INSP - 4 place Jussieu - 75252 PARIS Cedex 05 - Barre 22-23 - 3e étage, salle 317
Giovanni Carlotti - Professor of Condensed Matter Physics at the University of Perugia, Italy
Abstract
Magnetic dots, with lateral size as small as a few tens of nanometers, can be nowadays produced by state of the art nanofabrication tools and are exploited in a variety of running and forthcoming devices, such as magnetic memory switches, bit-patterned hard disks, nano-magnetic logic gates, spin-torque oscillators and read heads. The objective of this seminar is twofold.
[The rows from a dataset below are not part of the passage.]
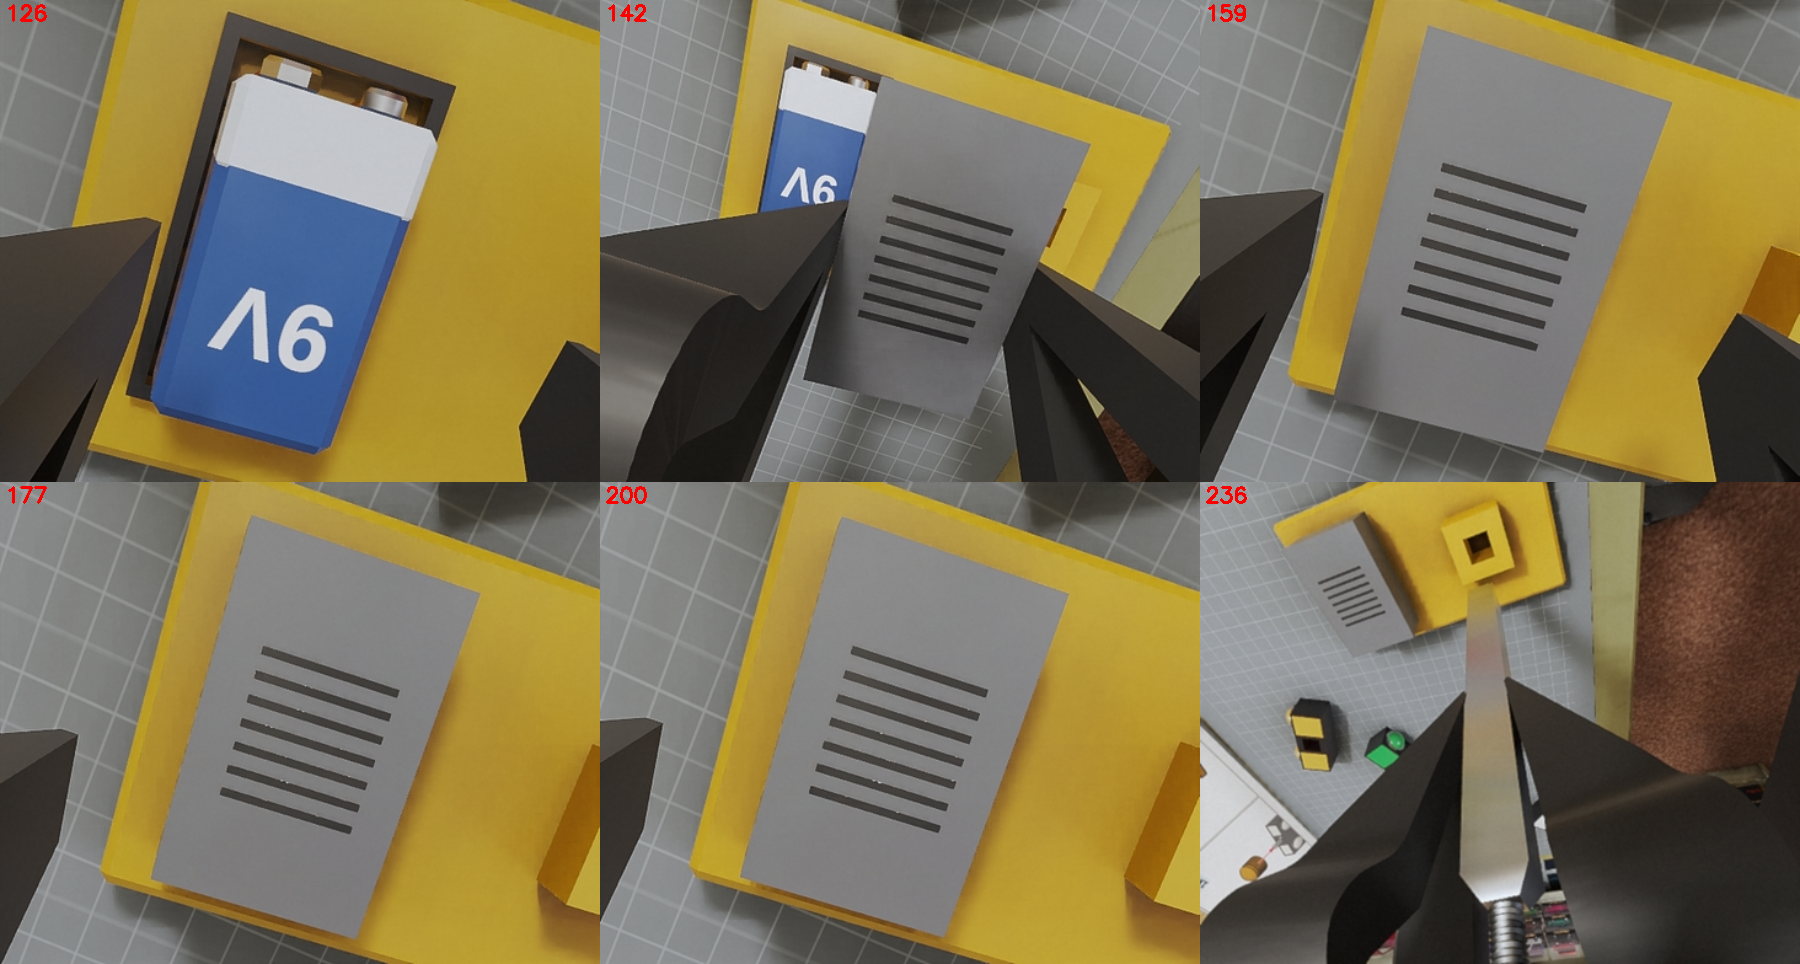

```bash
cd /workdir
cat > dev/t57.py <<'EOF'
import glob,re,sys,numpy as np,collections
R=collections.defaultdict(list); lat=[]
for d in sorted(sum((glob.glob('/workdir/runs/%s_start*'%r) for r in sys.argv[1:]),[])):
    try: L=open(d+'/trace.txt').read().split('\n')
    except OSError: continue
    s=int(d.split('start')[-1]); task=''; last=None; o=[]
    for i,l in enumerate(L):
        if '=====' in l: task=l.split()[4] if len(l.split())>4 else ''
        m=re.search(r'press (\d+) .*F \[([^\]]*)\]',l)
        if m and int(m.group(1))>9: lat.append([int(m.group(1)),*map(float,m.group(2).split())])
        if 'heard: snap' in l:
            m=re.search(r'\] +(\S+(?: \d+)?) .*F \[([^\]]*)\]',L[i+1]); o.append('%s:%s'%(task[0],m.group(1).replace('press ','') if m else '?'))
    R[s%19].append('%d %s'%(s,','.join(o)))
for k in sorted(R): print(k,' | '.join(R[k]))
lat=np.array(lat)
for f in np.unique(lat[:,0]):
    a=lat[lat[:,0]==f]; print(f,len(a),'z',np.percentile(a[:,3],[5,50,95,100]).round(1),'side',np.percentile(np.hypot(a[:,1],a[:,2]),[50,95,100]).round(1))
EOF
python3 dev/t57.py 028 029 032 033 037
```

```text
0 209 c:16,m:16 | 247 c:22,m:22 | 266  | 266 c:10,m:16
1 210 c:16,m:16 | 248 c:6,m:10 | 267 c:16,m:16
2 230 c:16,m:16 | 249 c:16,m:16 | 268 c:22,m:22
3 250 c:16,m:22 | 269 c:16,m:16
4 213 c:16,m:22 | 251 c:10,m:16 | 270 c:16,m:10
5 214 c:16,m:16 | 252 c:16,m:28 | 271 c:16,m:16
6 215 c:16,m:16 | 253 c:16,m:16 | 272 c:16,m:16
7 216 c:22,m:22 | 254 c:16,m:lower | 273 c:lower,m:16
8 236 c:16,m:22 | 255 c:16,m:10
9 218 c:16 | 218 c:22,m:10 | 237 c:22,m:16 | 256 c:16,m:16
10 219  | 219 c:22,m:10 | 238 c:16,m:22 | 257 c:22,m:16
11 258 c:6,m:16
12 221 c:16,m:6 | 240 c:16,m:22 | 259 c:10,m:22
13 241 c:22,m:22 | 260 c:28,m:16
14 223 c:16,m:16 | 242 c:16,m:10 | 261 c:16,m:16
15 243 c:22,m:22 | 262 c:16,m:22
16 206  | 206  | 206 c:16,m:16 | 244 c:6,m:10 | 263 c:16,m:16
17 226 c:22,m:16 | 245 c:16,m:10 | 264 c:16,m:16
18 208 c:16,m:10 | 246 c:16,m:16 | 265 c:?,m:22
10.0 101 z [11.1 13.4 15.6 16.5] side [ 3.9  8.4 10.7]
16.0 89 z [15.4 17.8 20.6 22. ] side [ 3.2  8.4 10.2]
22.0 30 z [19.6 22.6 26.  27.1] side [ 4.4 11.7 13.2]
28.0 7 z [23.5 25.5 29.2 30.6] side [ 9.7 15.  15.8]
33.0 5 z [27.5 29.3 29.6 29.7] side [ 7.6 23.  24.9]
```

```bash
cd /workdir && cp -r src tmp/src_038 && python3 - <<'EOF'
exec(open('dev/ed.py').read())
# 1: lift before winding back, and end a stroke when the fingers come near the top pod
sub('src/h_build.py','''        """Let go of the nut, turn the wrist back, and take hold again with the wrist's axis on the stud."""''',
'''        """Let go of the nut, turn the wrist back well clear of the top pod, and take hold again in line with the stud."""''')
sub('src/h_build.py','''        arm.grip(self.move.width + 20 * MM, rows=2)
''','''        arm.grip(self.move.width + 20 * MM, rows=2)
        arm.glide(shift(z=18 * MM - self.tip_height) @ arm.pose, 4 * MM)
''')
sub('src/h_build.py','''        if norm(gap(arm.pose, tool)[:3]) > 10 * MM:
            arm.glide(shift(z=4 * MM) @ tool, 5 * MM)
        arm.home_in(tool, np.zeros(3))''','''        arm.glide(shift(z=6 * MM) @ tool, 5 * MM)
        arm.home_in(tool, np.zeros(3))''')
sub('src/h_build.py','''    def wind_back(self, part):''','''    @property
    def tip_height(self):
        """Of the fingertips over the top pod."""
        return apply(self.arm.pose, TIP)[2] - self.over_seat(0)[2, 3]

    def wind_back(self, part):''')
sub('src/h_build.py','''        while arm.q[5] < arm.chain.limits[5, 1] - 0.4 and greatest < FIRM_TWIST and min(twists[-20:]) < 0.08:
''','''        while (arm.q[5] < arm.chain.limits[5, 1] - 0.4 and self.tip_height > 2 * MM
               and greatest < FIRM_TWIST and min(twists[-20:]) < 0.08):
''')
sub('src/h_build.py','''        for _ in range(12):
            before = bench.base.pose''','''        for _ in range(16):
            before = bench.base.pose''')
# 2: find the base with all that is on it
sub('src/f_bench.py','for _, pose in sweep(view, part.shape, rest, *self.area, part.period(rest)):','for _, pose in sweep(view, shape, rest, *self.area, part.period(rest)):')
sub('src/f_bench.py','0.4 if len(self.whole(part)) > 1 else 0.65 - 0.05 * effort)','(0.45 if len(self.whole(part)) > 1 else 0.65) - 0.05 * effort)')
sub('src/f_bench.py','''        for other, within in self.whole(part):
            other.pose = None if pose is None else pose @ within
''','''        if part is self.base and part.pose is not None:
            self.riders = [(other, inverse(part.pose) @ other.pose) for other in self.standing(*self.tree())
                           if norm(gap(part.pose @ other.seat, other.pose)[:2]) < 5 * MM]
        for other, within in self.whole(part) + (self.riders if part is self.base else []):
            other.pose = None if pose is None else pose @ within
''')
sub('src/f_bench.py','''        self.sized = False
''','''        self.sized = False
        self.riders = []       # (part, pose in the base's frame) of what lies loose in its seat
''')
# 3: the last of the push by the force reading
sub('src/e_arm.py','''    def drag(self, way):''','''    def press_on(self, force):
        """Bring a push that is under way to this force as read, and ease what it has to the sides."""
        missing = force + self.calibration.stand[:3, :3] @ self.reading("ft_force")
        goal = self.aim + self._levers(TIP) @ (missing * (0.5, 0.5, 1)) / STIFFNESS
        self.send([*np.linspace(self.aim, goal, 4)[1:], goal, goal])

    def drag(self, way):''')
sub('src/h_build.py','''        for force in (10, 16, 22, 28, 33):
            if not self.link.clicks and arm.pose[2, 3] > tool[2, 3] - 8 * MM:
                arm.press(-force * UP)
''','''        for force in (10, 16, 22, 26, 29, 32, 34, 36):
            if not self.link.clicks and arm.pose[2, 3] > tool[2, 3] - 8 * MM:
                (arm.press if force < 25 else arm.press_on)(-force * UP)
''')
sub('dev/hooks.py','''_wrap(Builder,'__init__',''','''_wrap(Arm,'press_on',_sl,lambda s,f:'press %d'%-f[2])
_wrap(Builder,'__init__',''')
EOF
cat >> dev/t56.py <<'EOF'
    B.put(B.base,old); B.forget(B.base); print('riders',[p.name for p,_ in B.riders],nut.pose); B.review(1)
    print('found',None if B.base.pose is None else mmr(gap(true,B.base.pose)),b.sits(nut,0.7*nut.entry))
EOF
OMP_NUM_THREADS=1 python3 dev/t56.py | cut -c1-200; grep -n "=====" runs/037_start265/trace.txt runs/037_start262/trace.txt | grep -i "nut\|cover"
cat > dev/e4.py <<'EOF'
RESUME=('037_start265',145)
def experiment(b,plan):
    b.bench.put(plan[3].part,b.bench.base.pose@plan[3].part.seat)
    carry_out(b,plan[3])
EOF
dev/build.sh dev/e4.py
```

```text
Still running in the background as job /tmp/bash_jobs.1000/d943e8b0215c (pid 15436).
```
First of all, I will consider the irreversible switching protocols of magnetic dots with lateral dimensions ranging from the micrometric to the nanometric scale, comparing conventional and precessional switching mechanisms. Emphasis will be given to the calculation of the dissipated energy and to the characteristics of the spin wave eigenmodes excited during switching. In second place, I will consider energy-aware switching protocols in the above magnetic nanodots, when they are considered as the basic switches for a new generation of low-power, non-volatile, logic gates. The fundamental energy limits of adiabatic (slow) reversal or erasure of a magnetic nanodot and of performing logic operations in gates consisting of clusters of interacting nanodots will be discussed and the data of both micromagnetic simulations and real experiments will be presented. In particular, the energy dissipated during a “reset to 1” operation, also known as Landauer erasure, was accurately measured at room temperature by vectorial magneto-optical measurements in arrays of 10 nm thick Permalloy dots where the longer axis D of the elliptical dots was scaled down from about 900 to 80 nm. The experimental results show that the dissipated energy increases with the dot volume and is from one to three order of magnitude above the theoretical Landauer limit of kBT·ln(2). These experimental findings are corroborated by micromagnetic simulations that confirm significant deviations from the ideal macrospin behavior, when D exceeds about 200 nm, because of inhomogeneous magnetization distribution and edge effects. These phenomena lead to an average dissipated energy that is appreciably larger than the Landauer limit, in agreement with the experimental findings. This analysis is important to envisage novel computing paradigms with radically improved efficiency, where it will be possible to trade the minimum amount of energy dissipated with either the speed of switching or the computational precision of magnetic switches subject to thermal fluctuations.